さらには男性と女性のモデルのポーズから、シルエットや筋肉など、性別による違いを観察。描く前にこうしたエッセンスをきちんと理解しておけば、スピーディーにスケッチすることもできる。

▲スケッチでは対象となるモチーフへの理解が欠かせない。人間の場合、骨格は同じでも、筋肉のつき方やボリュームは性別によって異なる。年齢による違いなどもチェックしてみよう

ドローイングの実技は、まずは男女のモデルそれぞれのスケッチからスタート。参加者は数分おきに変わるモデルのポーズを目と手でとらえることを繰り返しながら、これまでのハズバンド氏のアドバイスを実践するとともに、男女の身体の構造をつかんだ。

▲この日は徐々に難易度を上げながら、およそ30ポーズをスケッチ

その後、複数の人物のスケッチへとステップアップ。ここでハズバンド氏は、「アクションラインと基本形状をおさえる」「対象全体のポジティブシェイプとネガティブシェイプを見つける」「身体のパーツごとのポジティブシェイプとネガティブシェイプを意識する」など、あらためてスケッチのポイントを伝授した。
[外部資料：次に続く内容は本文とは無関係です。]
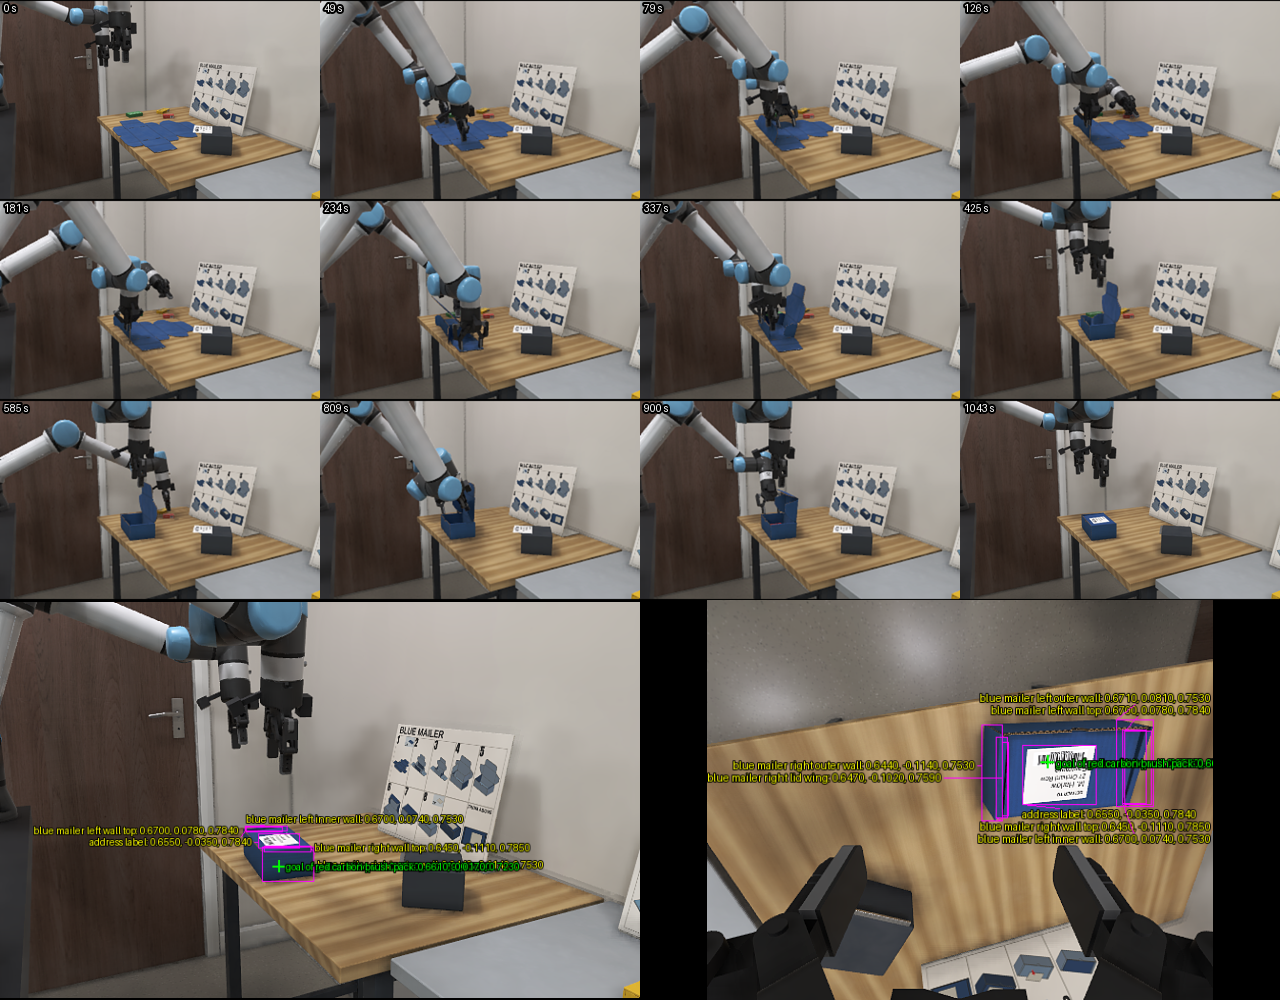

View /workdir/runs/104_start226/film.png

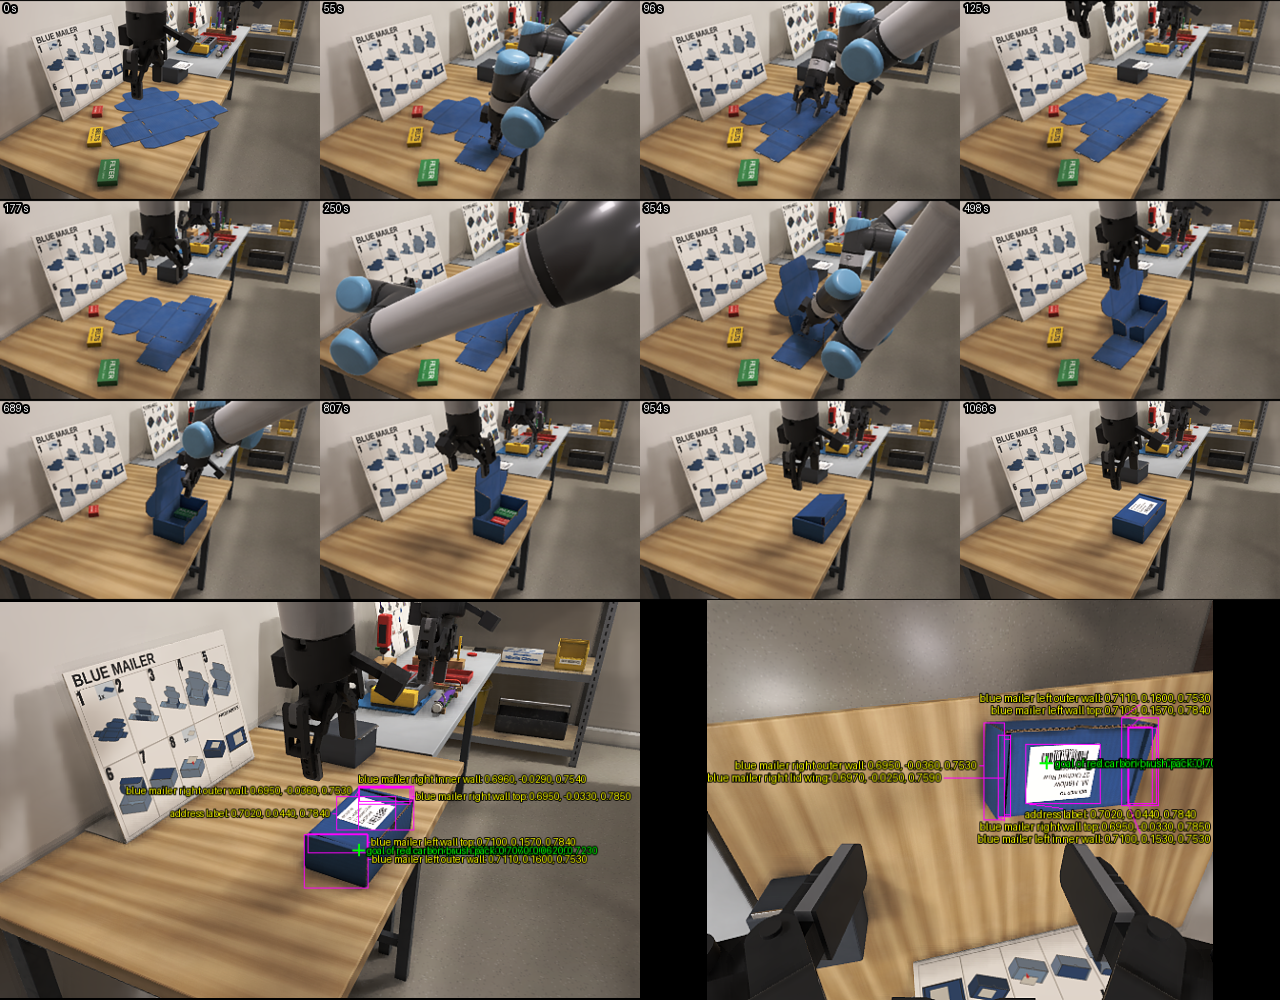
ハズバンド氏は懸命にスケッチブックに鉛筆を走らせる参加者の絵を丁寧にチェックしながら、時には自ら鉛筆を持って添削することも。ハズバンド氏の温かい指導に参加者のモチベーションもアップした。ドローイングのレッスンはおよそ3時間におよび、参加者もスキルアップへの確かな手ごたえを感じたに違いない。

▲これほどまでに間近でハズバンド氏の指導を受けることができるのも、このワークショップの醍醐味

ワークショップの最後、ハズバンド氏から参加者に「このワークショップは、参加者の皆さんがより良いストーリーテラーになるためのプロセス。次のステップに進むためのサポートができて嬉しい」とのハートフルなメッセージが贈られた。この日のハズバンド氏の教えを胸に、参加者はさらなる高みを目指していくのだろう。